沈棠投了贊成。幾名小股東董事在短暫遲疑後跟進。梁代表投反對,理由是影響公司治理效率。程嶼投棄權,說為避免利益爭議。這個姿態做得乾淨,像他從來只是旁觀者。

臨時決議通過。

秘書處宣讀結果時,顧停雲低頭看了一眼時間。八點三十一分。

她還有二十九分鐘趕去星衡聽證。

沈棠的窗口裡,有助理低聲提醒了什麼。沈棠微微頷首,視線卻仍落在顧停雲身上。

“停雲,車在樓下等你。”她說,“不要遲到。”

顧停雲收起文件,沒有回答。

林見微側身,壓低聲音,只用兩個人能聽見的音量問:“你母親在哪家醫院?”

顧停雲指尖一頓。

她沒有看林見微,語氣淡淡:“你現在問這個,不合適。”

“范雲笙最後定位在城西一家私立醫院附近。”林見微說,“如果和你母親有關,我需要知道。”

顧停雲終於抬眼。

那一瞬,她臉上的柔和完全褪去,只剩很薄的一層冷:“林見微,我可以把我自己放到桌上,但我媽不行。
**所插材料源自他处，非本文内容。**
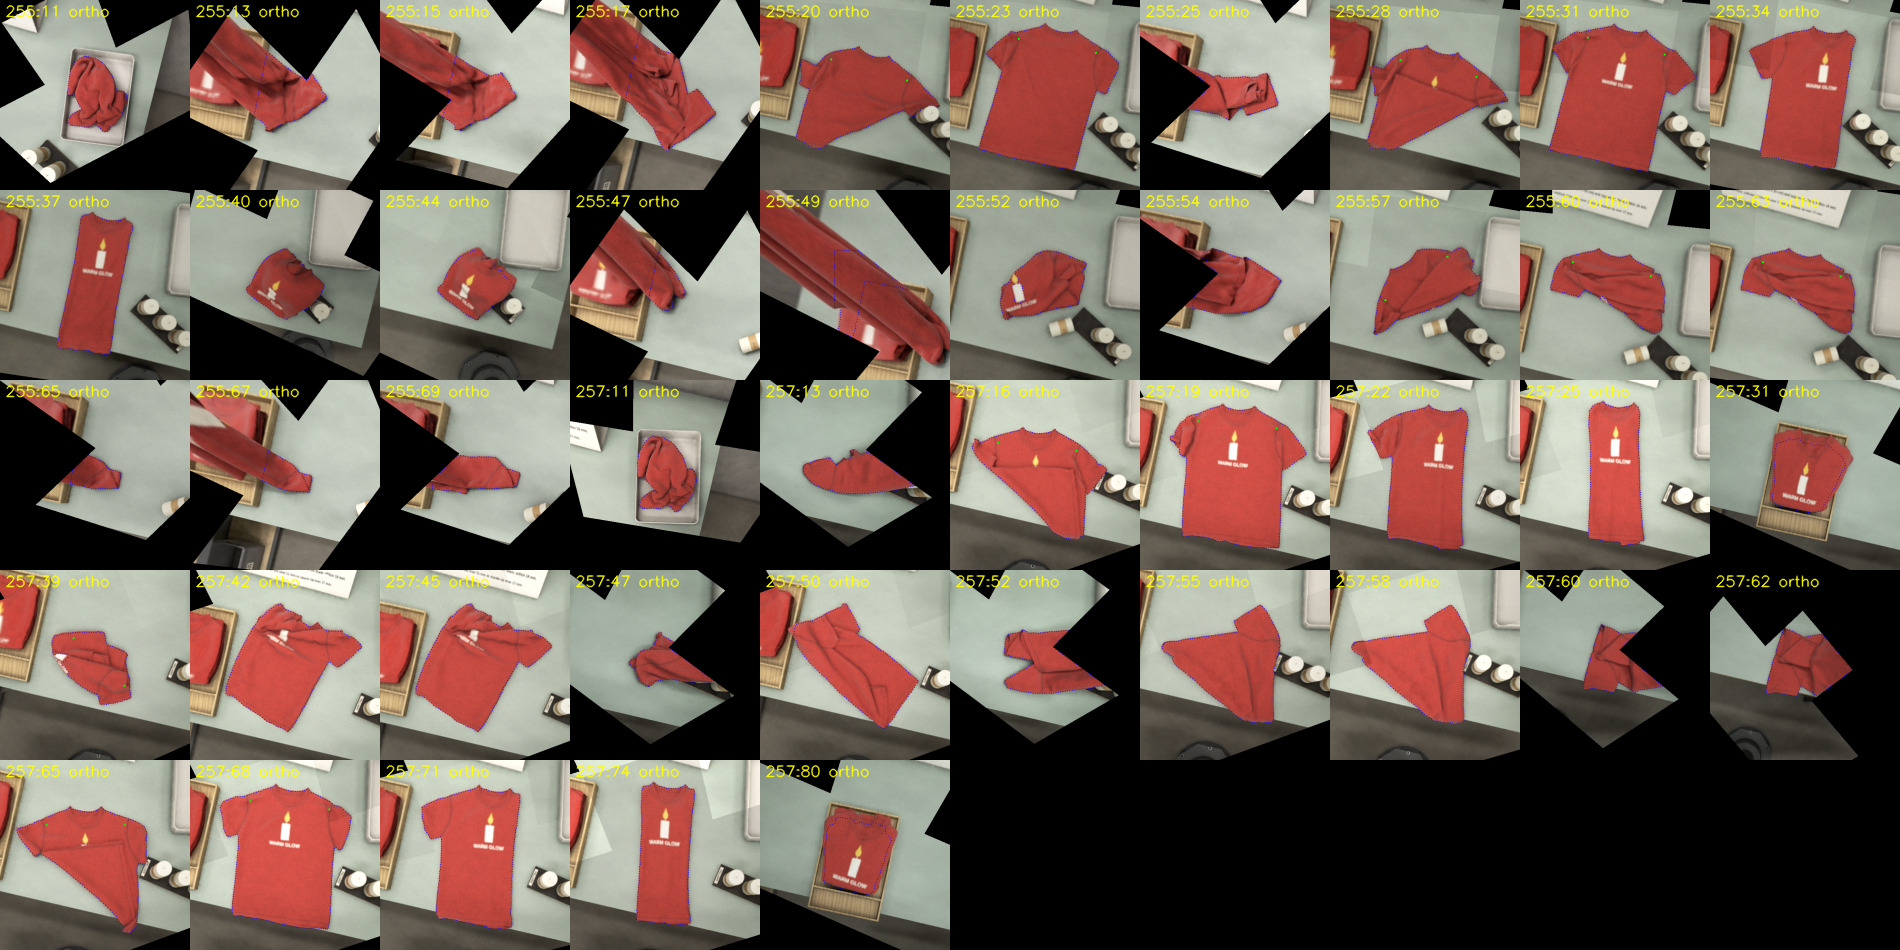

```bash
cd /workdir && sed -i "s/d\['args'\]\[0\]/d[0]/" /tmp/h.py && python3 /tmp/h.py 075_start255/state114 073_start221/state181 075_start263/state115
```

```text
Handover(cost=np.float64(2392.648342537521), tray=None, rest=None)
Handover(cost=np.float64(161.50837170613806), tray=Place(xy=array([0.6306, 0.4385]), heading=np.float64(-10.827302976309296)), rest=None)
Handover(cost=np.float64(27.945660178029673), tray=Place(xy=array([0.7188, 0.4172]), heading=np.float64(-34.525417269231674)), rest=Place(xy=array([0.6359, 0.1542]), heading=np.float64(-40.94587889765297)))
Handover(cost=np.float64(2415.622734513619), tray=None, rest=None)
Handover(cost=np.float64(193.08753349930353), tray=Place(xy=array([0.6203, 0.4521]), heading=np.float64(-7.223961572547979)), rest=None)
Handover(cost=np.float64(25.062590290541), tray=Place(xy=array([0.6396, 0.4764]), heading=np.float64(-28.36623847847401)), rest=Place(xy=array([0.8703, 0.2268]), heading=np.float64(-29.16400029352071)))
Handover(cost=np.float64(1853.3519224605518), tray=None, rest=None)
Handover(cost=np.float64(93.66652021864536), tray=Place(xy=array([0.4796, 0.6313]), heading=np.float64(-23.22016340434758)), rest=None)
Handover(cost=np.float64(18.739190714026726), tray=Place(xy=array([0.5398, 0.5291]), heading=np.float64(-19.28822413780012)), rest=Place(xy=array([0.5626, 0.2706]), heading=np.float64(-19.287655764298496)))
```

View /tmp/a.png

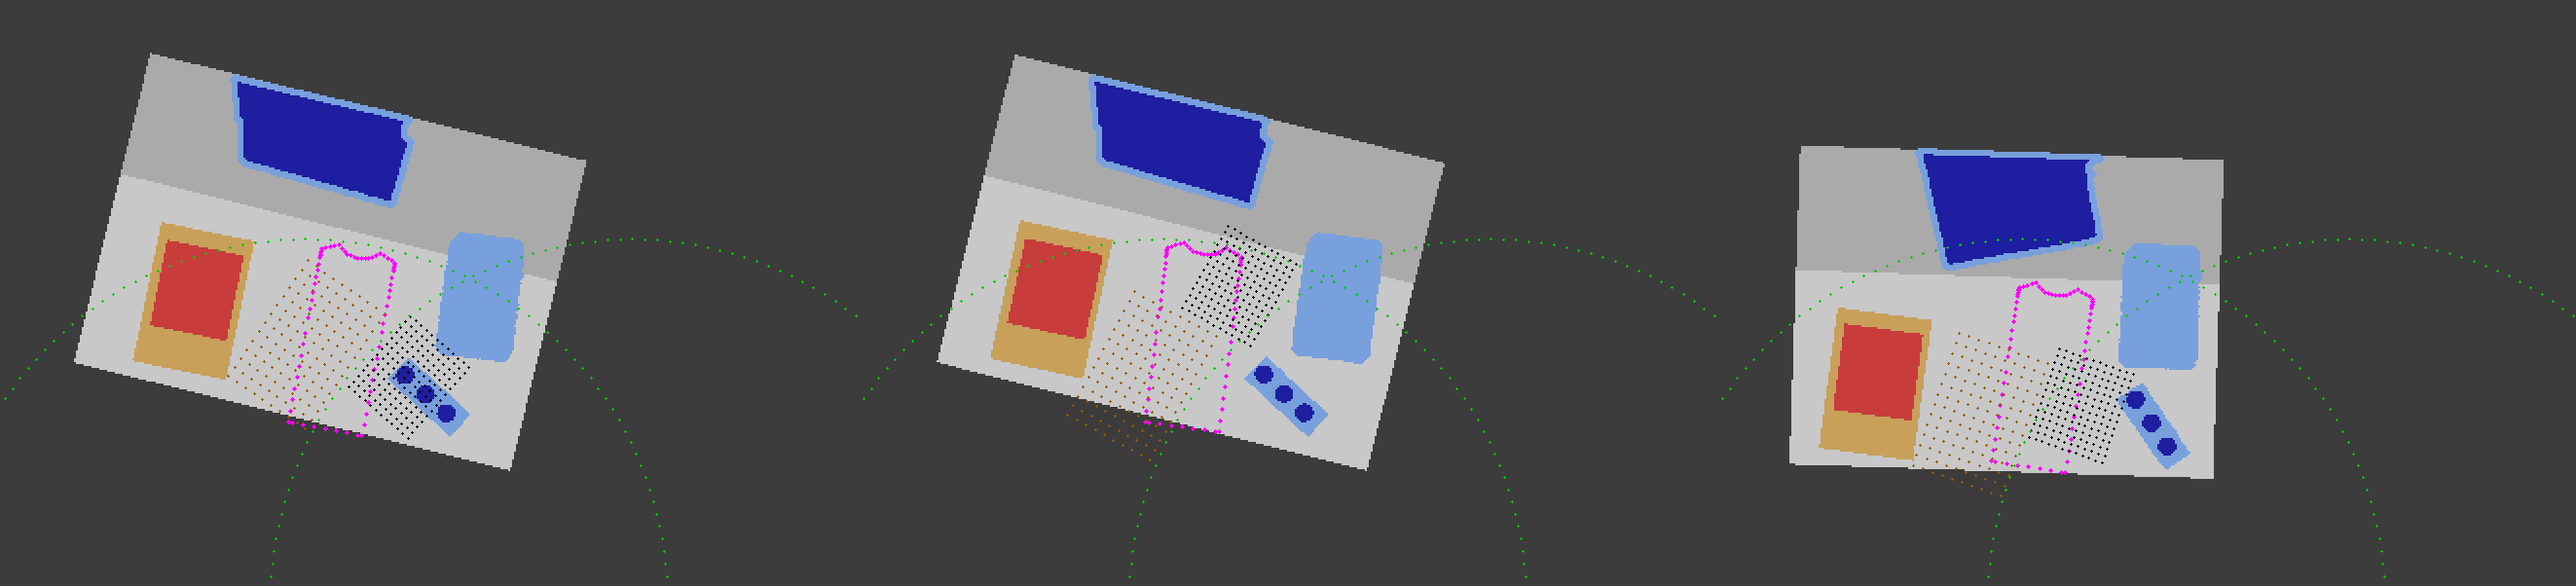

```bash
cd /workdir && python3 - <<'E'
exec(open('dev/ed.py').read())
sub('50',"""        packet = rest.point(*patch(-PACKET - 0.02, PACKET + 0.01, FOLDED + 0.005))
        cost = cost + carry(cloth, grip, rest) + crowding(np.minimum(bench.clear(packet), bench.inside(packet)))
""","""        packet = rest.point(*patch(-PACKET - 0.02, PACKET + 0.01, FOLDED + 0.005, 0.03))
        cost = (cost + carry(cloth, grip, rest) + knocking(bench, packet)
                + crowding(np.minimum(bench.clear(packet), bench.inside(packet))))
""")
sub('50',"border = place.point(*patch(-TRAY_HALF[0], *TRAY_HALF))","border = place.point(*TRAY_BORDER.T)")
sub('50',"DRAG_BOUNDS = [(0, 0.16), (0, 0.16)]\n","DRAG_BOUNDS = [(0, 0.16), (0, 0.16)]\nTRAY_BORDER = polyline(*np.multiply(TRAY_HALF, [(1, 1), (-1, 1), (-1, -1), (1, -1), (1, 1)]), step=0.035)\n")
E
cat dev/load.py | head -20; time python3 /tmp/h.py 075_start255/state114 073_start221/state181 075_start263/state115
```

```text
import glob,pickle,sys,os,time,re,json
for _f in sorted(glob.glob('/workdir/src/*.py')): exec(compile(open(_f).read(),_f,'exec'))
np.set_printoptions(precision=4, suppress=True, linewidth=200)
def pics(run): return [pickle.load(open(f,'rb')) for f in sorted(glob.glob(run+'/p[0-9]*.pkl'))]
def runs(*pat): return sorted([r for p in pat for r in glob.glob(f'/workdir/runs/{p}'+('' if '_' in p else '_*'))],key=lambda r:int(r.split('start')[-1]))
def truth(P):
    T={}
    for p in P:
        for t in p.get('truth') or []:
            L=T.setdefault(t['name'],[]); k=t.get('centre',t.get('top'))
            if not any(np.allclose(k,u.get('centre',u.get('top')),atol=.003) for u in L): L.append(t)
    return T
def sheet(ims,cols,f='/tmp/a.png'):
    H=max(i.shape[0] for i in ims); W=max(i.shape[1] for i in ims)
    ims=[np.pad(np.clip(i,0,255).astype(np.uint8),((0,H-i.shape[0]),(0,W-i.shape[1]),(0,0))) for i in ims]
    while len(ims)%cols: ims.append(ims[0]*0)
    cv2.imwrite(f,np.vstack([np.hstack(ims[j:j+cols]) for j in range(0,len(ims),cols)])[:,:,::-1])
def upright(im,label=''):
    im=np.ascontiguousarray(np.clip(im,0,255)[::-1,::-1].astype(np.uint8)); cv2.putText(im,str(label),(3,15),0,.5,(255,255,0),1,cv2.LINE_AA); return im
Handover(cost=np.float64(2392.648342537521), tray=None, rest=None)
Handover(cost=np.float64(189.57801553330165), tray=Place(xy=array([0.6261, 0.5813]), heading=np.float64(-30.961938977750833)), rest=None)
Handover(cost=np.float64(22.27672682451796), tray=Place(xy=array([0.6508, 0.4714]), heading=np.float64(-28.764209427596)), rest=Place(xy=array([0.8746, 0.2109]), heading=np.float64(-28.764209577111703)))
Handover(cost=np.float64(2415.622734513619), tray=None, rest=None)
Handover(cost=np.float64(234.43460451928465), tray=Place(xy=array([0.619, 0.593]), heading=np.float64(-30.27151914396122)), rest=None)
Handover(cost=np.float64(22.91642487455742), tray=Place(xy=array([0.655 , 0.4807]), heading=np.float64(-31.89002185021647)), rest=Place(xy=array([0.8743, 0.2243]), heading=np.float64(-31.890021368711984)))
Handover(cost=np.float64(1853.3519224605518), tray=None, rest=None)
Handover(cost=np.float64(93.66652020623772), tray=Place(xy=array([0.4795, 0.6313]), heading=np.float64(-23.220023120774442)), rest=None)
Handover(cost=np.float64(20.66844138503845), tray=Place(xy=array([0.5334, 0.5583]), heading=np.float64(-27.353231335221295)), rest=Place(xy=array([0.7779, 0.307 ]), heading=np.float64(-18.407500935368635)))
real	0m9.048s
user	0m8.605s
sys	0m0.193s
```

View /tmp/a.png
”

林見微看著她,沒有退讓:“有人已經把她放上去了。”

顧停雲的睫毛極輕地顫了一下。

會議室裡的人陸續起身,椅腳摩擦地面,聲音凌亂。程嶼從她們身旁走過時停了半步,笑容重新回到臉上。

“林總,二十四小時很短。希望你能證明自己不是在浪費公司最後的時間。”

林見微冷冷道:“你也一樣。”

程嶼笑意不變,轉身離開。

梁代表緊跟其後,打電話的聲音壓得很低,卻仍能聽見“穩住媒體”“不要讓調查範圍擴大”幾個詞。

沈棠的遠程窗口還沒有關。

她看著林見微與顧停雲,像看兩枚終於被推上棋盤中央的子。

“林見微。”她忽然開口,“你知道你最大的問題是什麼嗎?”

林見微抬眼。

沈棠微笑:“你總以為真相挖出來,就能贏。可有些真相,挖出來第一個埋的,未必是敵人。”

林見微沒有表情:“沈總可以把這句話寫進投資人風險提示。”

沈棠笑出聲,似乎真被逗樂了。

“我等你的十二點事故說明。”

屏幕黑下去。

會議室裡只剩雨水拍打玻璃的聲音。遠處城市已經醒了,交易軟件推送、媒體快訊、群聊截圖,正在無數人的手機裡把星雲鏈拆成一塊塊可以下注的籌碼。

顧停雲轉身要走。

林見微伸手扣住她手腕。

力道不重,卻很穩。

顧停雲低頭看了一眼,又看她:“我真的要遲到了。”

“星衡聽證你一個人去?”

“不然呢?”顧停雲笑得很淡,“你陪我去,順便讓他們把利益衝突寫成八百頁?”

林見微鬆開手。

她想說小心沈棠,想問你母親到底怎麼回事,想問那個姓顧但不是停雲的人是不是你家裡誰,甚至想問三年前你在雨裡到底要跟我說什麼。

最後她只說:“別簽任何會限制你作證的文件。”

顧停雲看著她,眼底像有什麼東西短暫軟了一下。

“林見微。”她輕聲說,“你現在是在保護證人,還是在保護我?”

這次輪到林見微沉默。

幾秒後,她冷硬地答:“都有。”

顧停雲怔了怔,隨即低笑一聲。那笑很輕,卻不像之前那些用來擋刀的笑。

“知道了。”

她轉身走出會議室。門合上前,林見微看見她背影仍舊筆直,只是走得比平時快了些,像身後有無數條看不見的線在拉扯。

八點三十八分,許衡的電話打進來。

“林總,臨時決議我看到了。技術團隊這邊已經按雙簽機制準備修復公告。還有,范雲笙的權限鏡像完成一半,她凌晨兩點五十六分下載過一個舊歸檔包,名稱是A1-final-signed。時間點在她離開公司前二十六分鐘。”

林見微眼神一沉:“包裡有什麼?”

“還在解密。但有一條外發記錄被她刪過,恢復出來的收件人不是郵箱,是一個醫院內網文件中轉地址。”

林見微握緊手機。

“哪家醫院?”

許衡那邊停了半秒,似乎也知道這個答案意味著什麼。

“城西的和安私立醫院。”

會議室門外,顧停雲剛走進電梯間。林見微隔著半開的玻璃門,看見她低頭接起電話,臉色在下一秒失去血色。

同一時間,林薇的加密消息再次跳出。

已查到三年前A輪簽約夜紙質文件簽收登記。簽收人姓顧,職務欄空白,備註為和安醫療擔保方代表。